唯一無二の独創的な空間で食べる南インド料理が

人気の錆と煤にて。

イタドリとネパール山椒のサブジがのったミールスを囲み、

イタドリにまつわる思い出を聞いてきました。

 

​Vol.3では、京都で初めてスパイスカレーを食べた時から、

錆と煤ができるまでの軌跡をたどります。

 

夢を実現するには、人に「難しい」と言われても、

ただただやり続けること。

​​​​明日の「食べる」がちょっとだけ楽しい時間になりますように。

本格スパイスカレー作りの相棒 / 味覚のすべてを載せる / 旨味がないものを美味しくする方法

お母さんの味はおばあちゃんの味 / ブレブレで不安定で、何かをしたい / 自分だけの人生を始める方法

スパイスカレーに撃ち落される / 定めたゴールに辻褄を合わせる / いつかの自分が後悔しないように

2025.3.23.Sun

定めたゴールに辻褄を合わせる

スパイスカレーに撃ち落とされる

― スパイスカレーとの出会いは?

 

京都生活の最後の方は、本格的な南インド料理屋で

働いていたんやけど、そこで初めて食べたミールスが

すごい衝撃だった。

 

― 初めてスパイスカレーに「宇宙」を感じたのもそのお店で?

 

そうそう。

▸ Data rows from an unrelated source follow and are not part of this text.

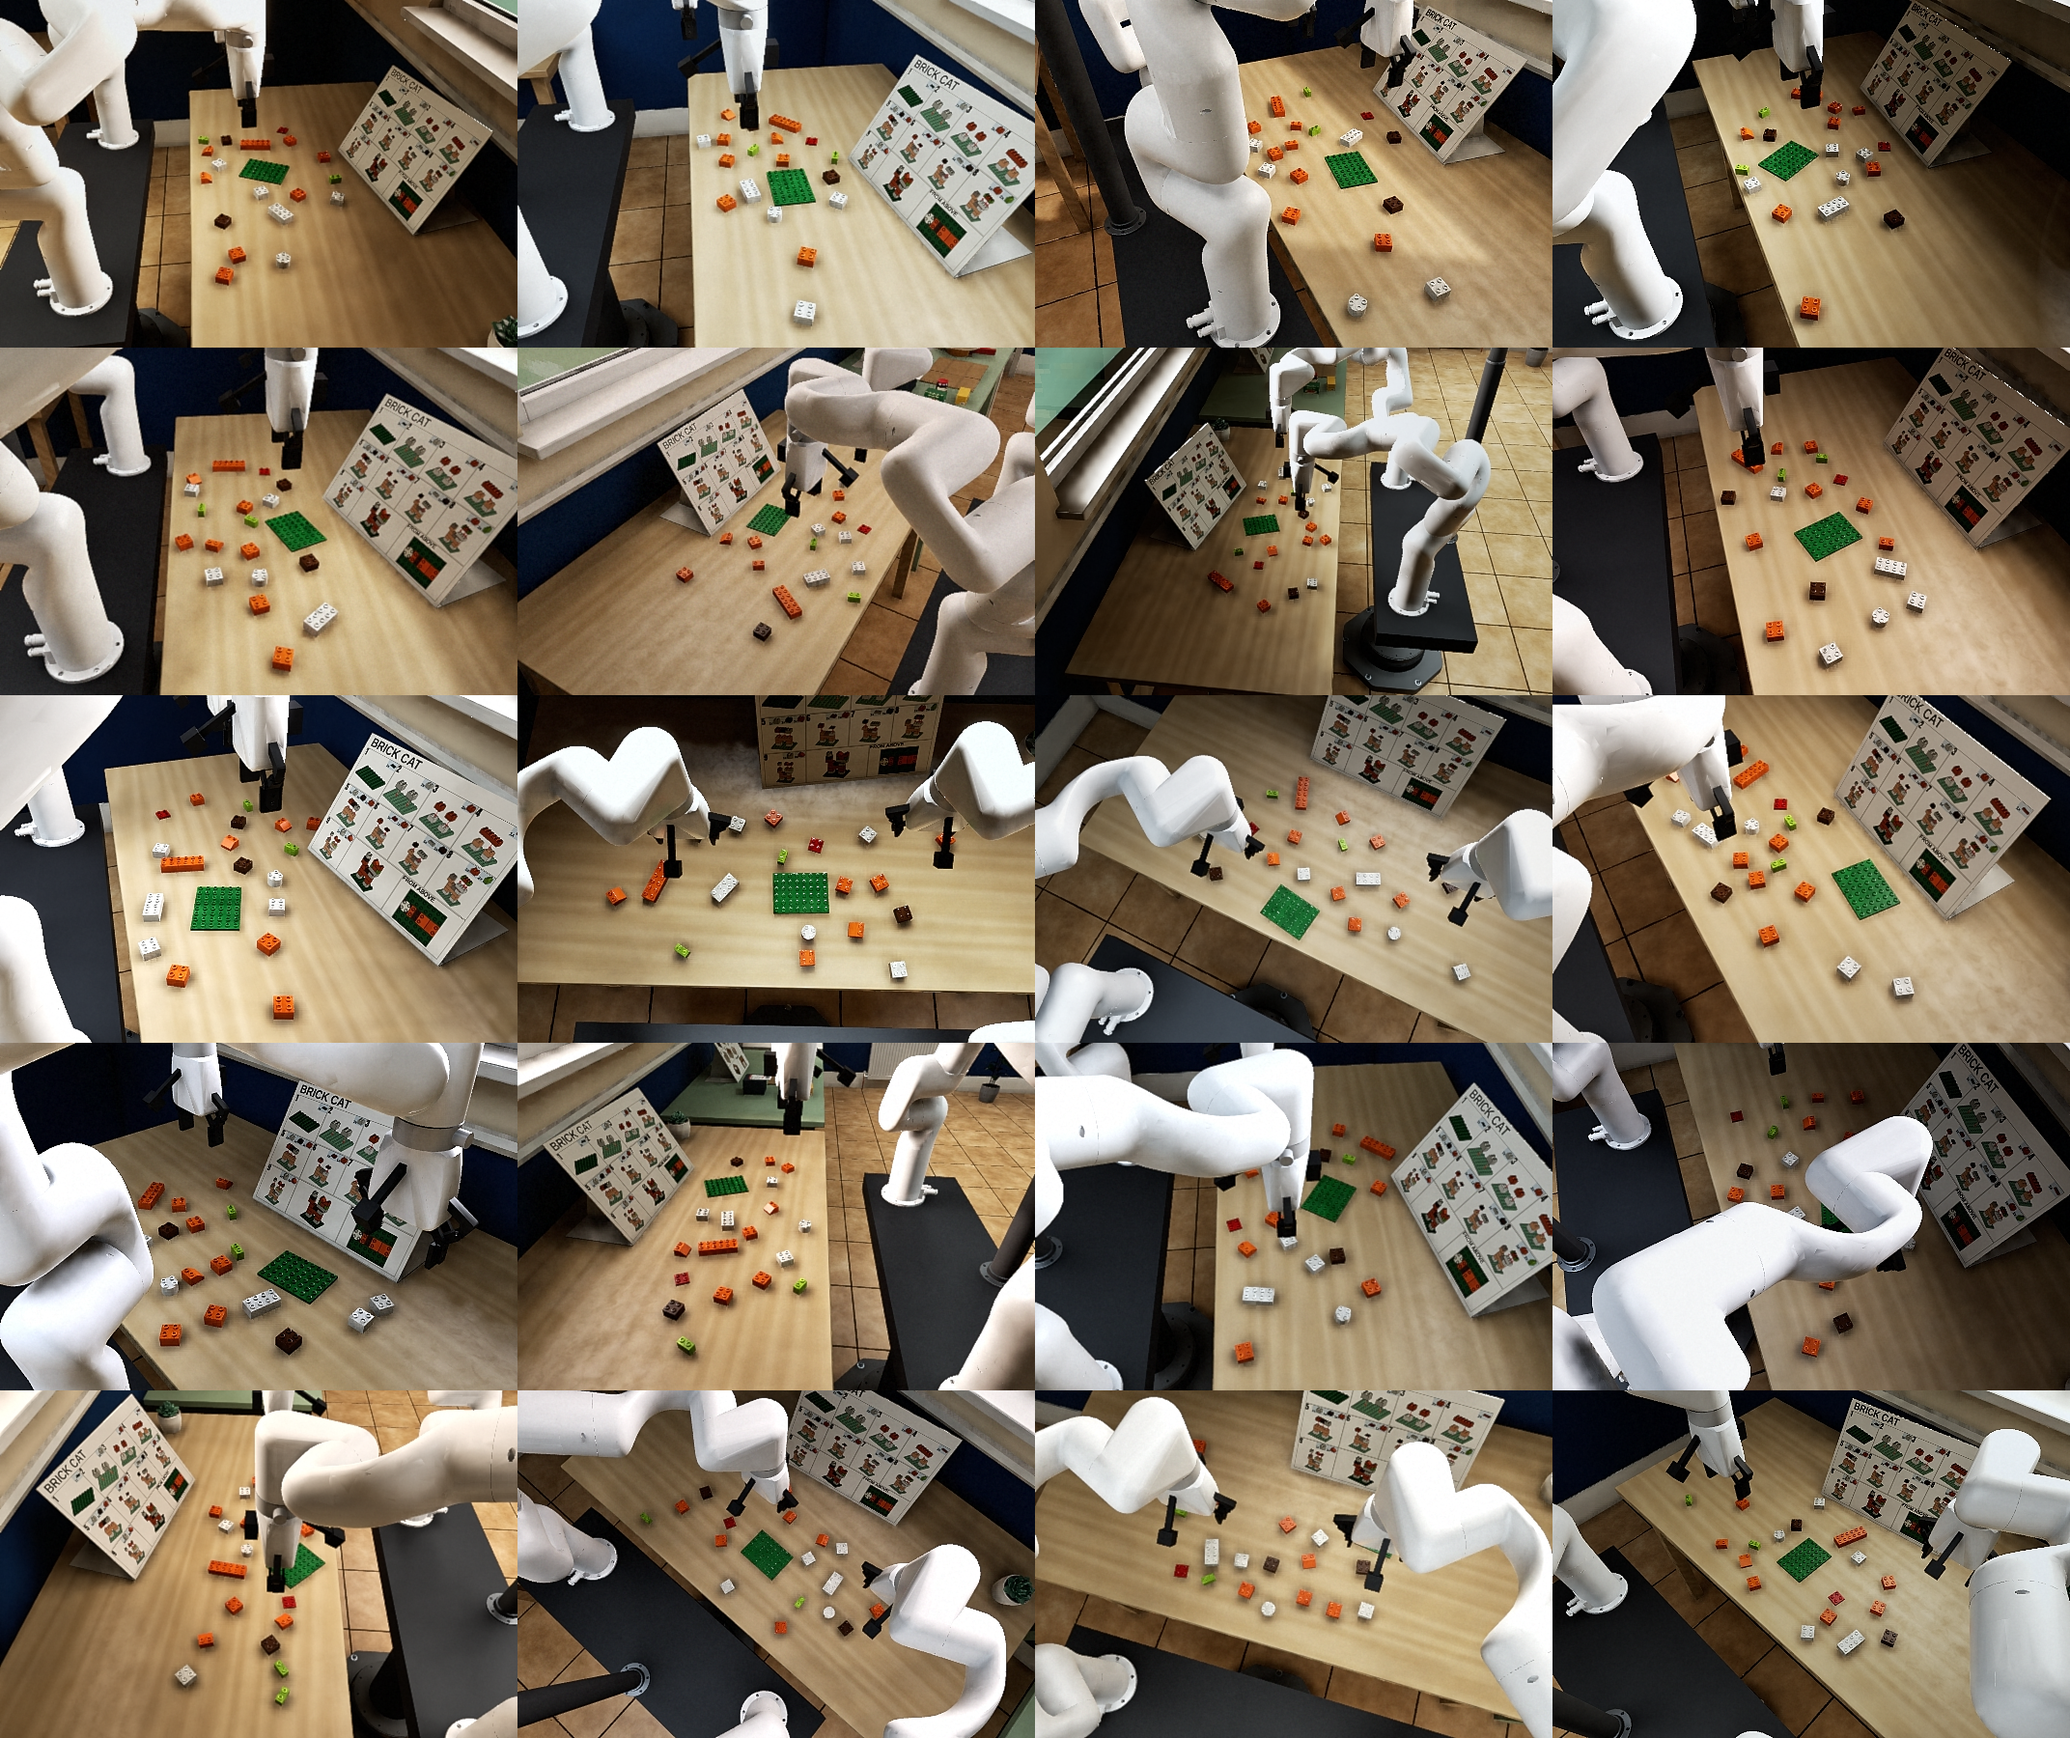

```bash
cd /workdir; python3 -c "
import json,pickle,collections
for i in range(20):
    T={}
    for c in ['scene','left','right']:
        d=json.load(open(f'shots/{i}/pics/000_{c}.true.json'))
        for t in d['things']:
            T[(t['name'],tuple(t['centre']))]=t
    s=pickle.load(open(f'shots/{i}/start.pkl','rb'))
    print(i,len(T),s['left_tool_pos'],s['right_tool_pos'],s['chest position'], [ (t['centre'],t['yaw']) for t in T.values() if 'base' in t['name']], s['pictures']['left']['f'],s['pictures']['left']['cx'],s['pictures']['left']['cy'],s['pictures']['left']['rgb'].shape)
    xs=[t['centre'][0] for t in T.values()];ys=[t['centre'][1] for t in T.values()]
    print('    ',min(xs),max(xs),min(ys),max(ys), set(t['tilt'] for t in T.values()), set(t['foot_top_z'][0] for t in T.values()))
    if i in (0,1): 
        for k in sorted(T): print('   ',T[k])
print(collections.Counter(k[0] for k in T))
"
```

初めてマトンのカレーと、レモンライスっていう、

酸っぱいご飯を食べて。

マトンも旨いし、辛いし、酸っぱいし、

ブラックペッパーのホールの粒の感じも相まって、

「ゴーーーーーン!!」って感じ。

― 脳天直撃みたいな?

 

そうそう。もう震えた。

カレーに入ってるスパイスの刺激物質が、

体とか脳に入ってくるのが気持ちいいんやと思うね。

辛みとか刺激、香り、それらが全部、

味覚を通り越して直撃する感じがする。

「なんかもう私の人生、コレやな」みたいな衝撃やったから。

 

― そのお店では、どれぐらい働いていたんですか?

 

そこでは1年間ぐらいしか働いてないんよ。

カレーにはそこでハマったけど、作り方はほとんど独学で

京都のお店を去る時に、

「高知でカレーの店をやろうと思います」

って言ったんよ。そうしたら

「1年そこそこ働いてカレー屋をやるのは

なかなか難しいかもしれんよ。」

と言われたりしたね。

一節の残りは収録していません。